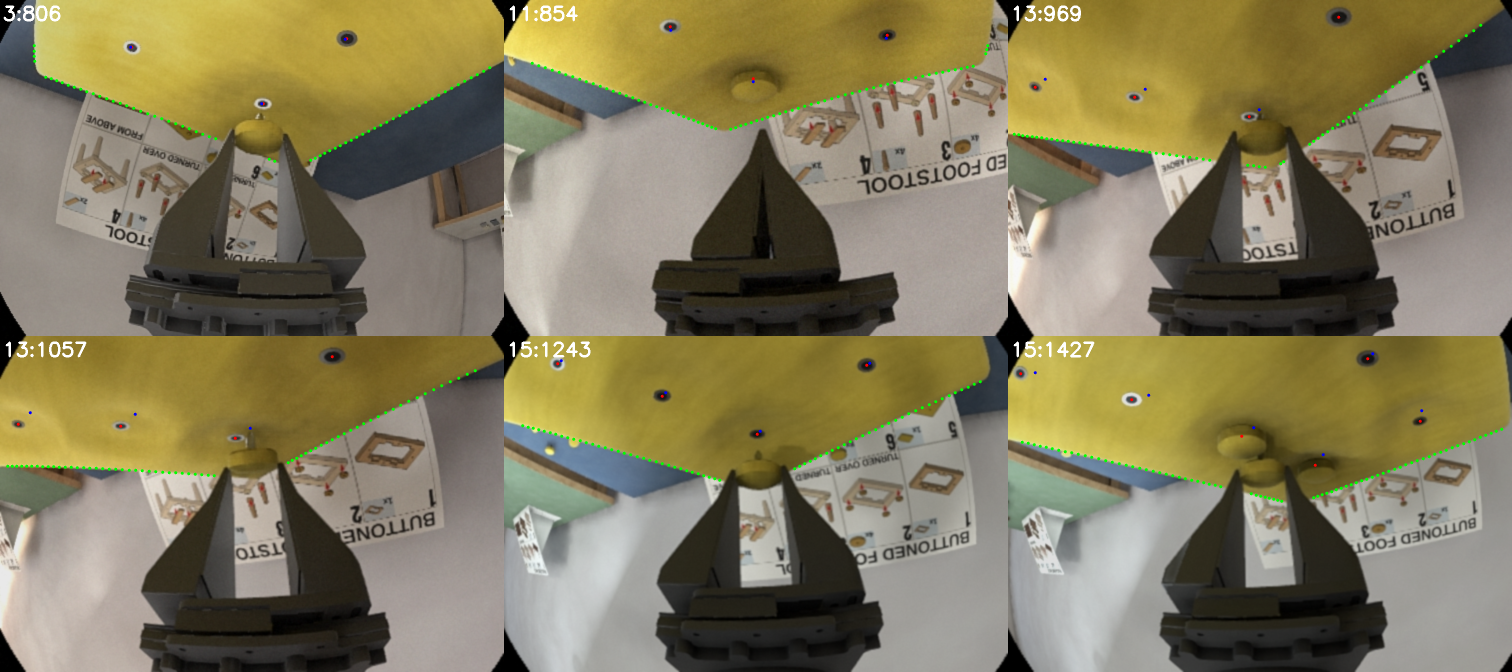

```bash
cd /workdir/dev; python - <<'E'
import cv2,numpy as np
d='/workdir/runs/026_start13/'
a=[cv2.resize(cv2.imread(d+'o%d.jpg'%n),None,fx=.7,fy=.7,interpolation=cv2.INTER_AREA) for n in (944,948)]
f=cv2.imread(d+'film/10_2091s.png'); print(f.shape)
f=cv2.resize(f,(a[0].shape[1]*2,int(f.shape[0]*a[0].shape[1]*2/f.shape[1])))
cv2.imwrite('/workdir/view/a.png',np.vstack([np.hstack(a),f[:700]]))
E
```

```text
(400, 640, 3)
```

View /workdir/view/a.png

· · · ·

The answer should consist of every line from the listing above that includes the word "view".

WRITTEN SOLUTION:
cv2.imwrite('/workdir/view/a.png',np.vstack([np.hstack(a),f[:700]]))
View /workdir/view/a.png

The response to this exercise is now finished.